Leveraging your Languages alongside your day-job


The previous post – Leveraging your Languages in the Workplace – was all about adding value to your current job, but if your current working situation doesn’t require a knowledge of your foreign language or doesn’t offer any scope in which to use it, this second aspect of Leveraging your Languages may be a way forward:

This type of leveraging is all about Leveraging your language skills to develop a “parallel career” in your chosen foreign language.

The type of “parallel career” meant here is a career in the very loose sense of the word. In reality, it will be a succession of professional or professionally-related activities involving languages, which runs alongside your day job.
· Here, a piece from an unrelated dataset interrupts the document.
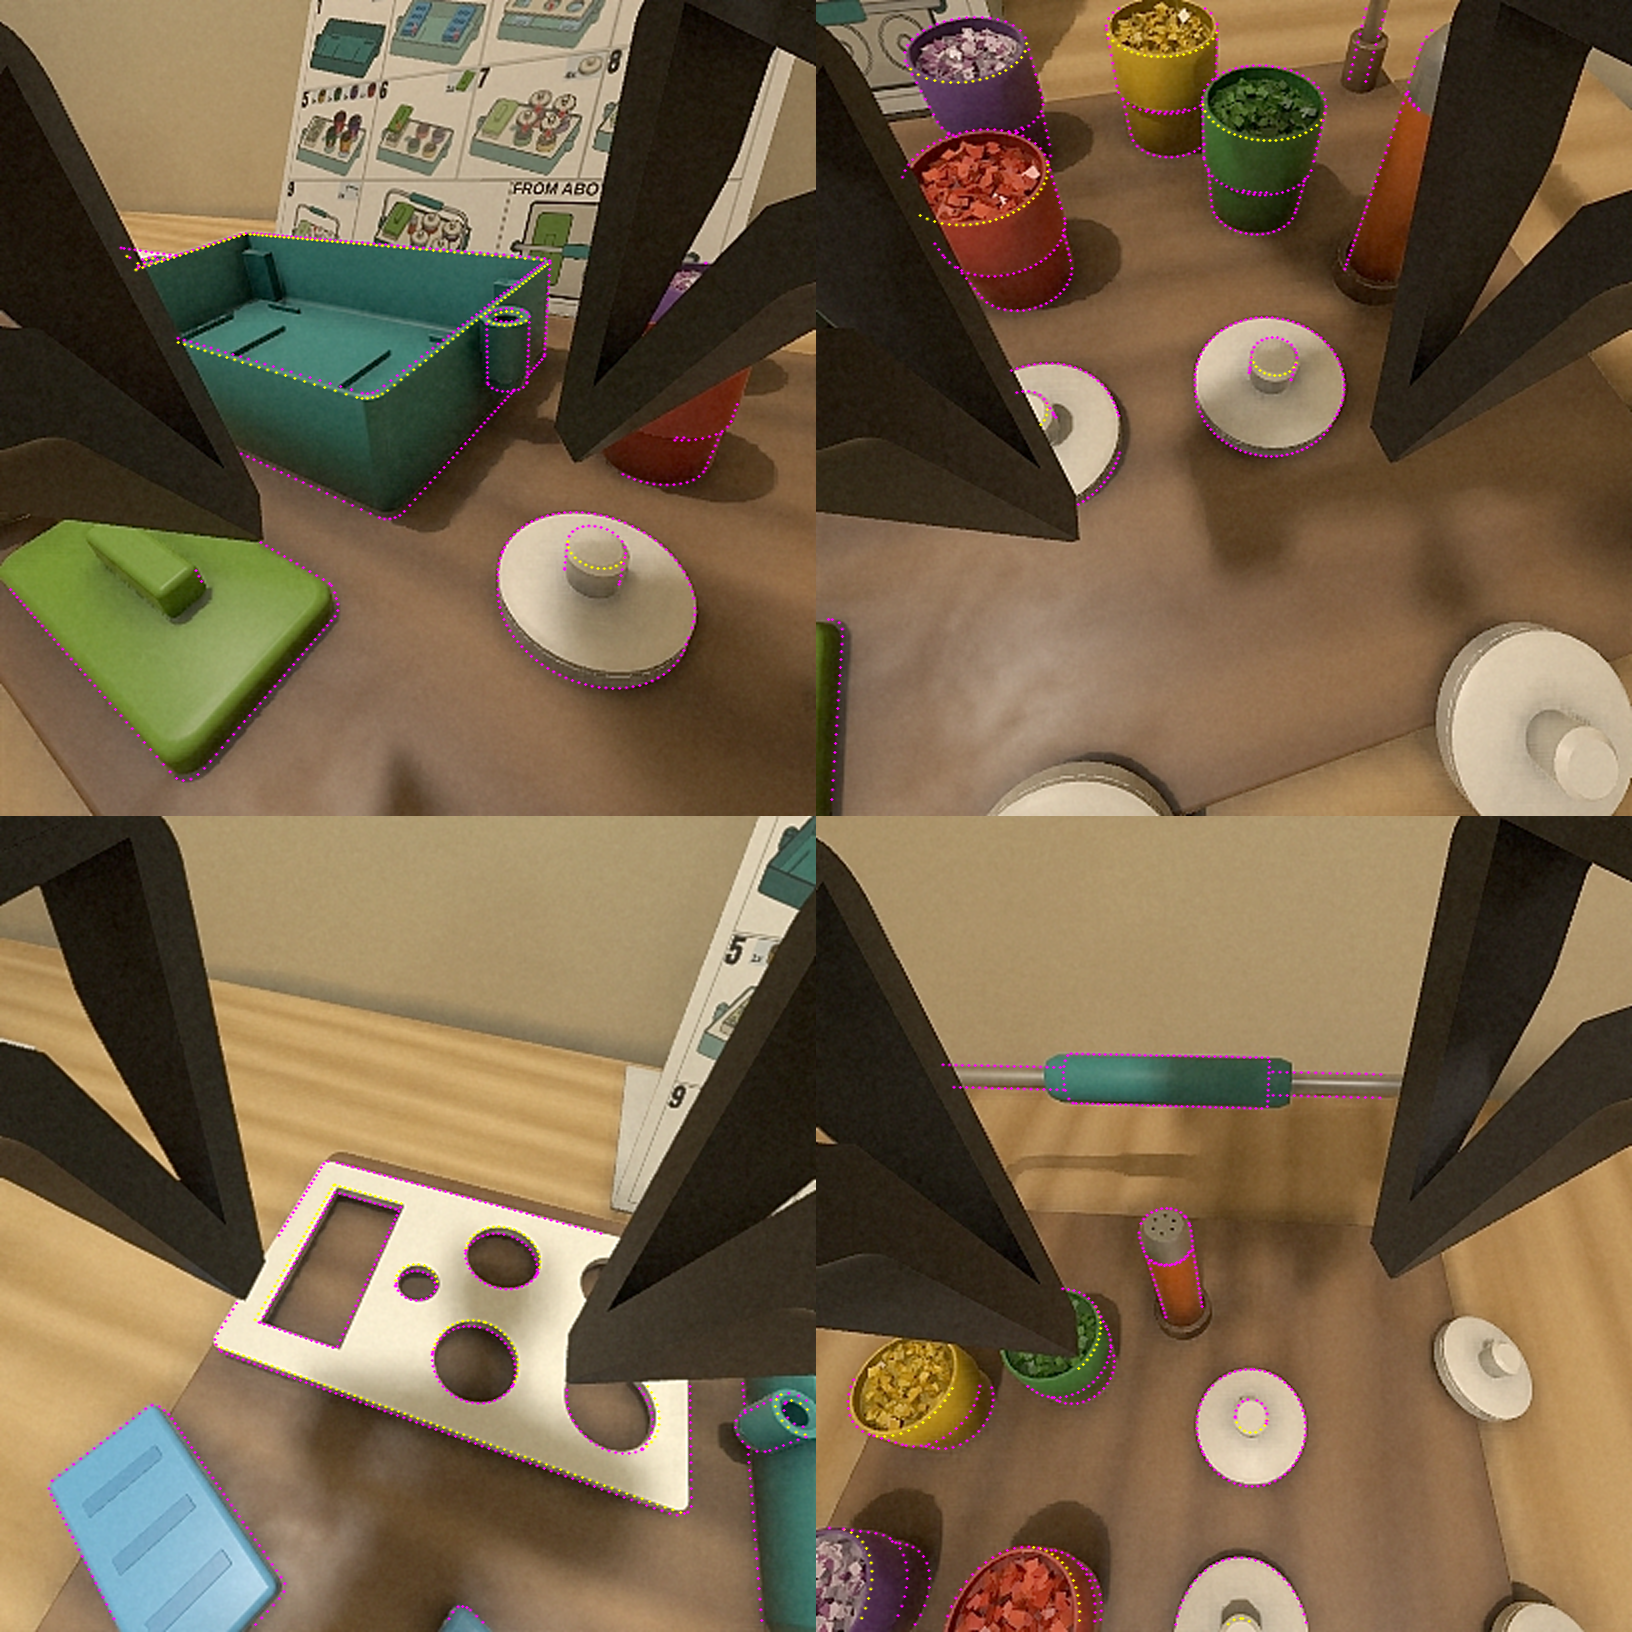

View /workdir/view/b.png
Not only will Leveraging your parallel language career make it less likely that you will lose your ability in a foreign language if your day job doesn’t require it, but it will also give you the chance to gain experience in using your language in professional contexts and become familiar with the terminology of business and the workplace.

Maintaining a “track-record” of language-related activities and positions in your “parallel language career” will also make you more confident about taking up new professional opportunities that DO require your language and you will be in a better position to re-integrate your language into your mainstream career at some point in the future.

Continuity is what this type of Leveraging your parallel language career is all about. The activities need not be inter-related or take place at the same time.

Launching your “parallel language career” is simply a case of STARTING SOMEWHERE and taking on activities that will “stretch” your knowledge of your language and give you opportunities to keep using it.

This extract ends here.